In France, a math teacher set herself on fire on Friday. The 44-year-old educator from Beziers, who has not been named, poured gasoline over herself in the school's playground and lit herself ablaze.

It seemed totally strange and unreal. I saw a body on fire going forward with her hands on her head. Several of us tried to put it out. She kept saying, 'No, leave me, I don't need your help. God told me to do this,' a student named Karim told the BBC.

Other teachers rushed to her aid, throwing blankets over her body. The teacher was helicoptered to the hospital with third degree burns. She is expected to survive.

Self-immolation is often a political act of defiance or protest, but the event Friday seemed to have no such roots. The teacher was said to have been depressed, and was upset after a meeting with several troubled students. The teacher was described by education minister Luc Chatel as someone in a situation of great fragility.
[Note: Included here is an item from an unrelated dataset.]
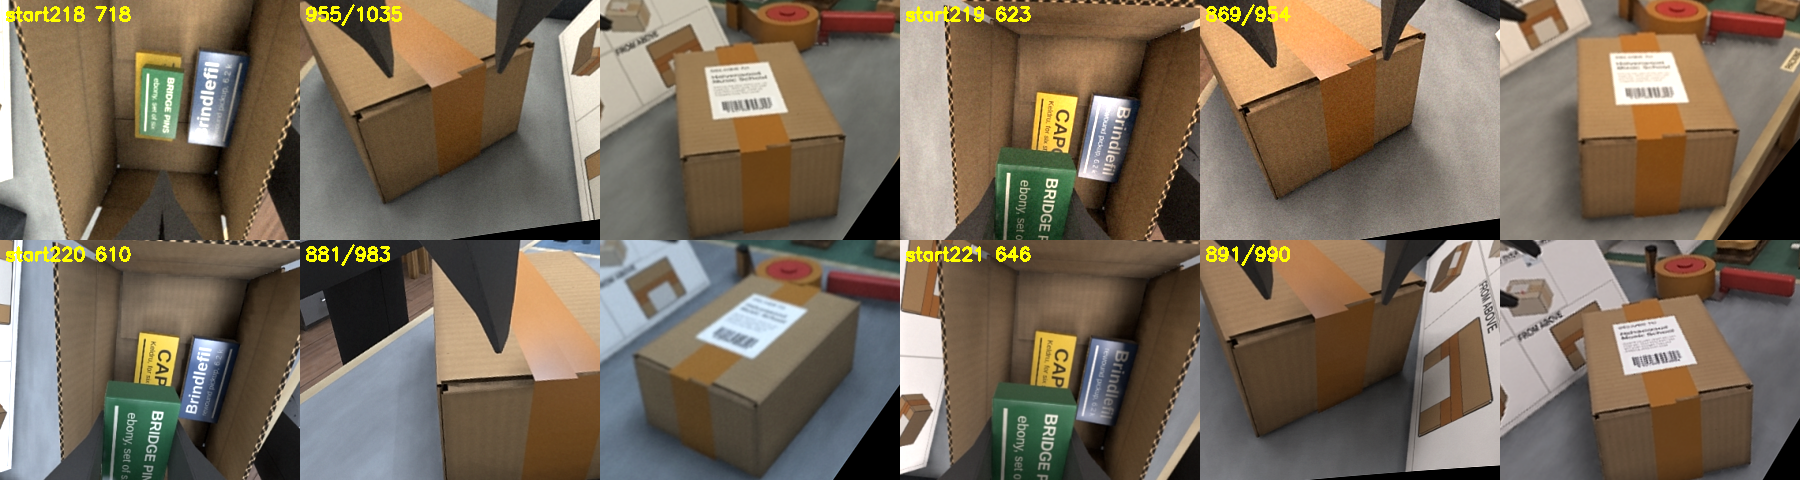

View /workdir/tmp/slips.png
The incident marked the third time in a year someone associated with French schools has set themselves on fire. In January, a school-boy self-immolated in Marseille and in November, an 18-year-old student in Bordeaux set himself on fire.

We must be aware of what is being called teachers' fatigue, of professional problems, of the suffering at work that, while we see it in other professions, is more and more present within the education system, a joint statement from France's teachers unions said, according to the Expatica journal.

About 80 students are being counseled by a psychological crisis cell and classes have been suspended until Monday.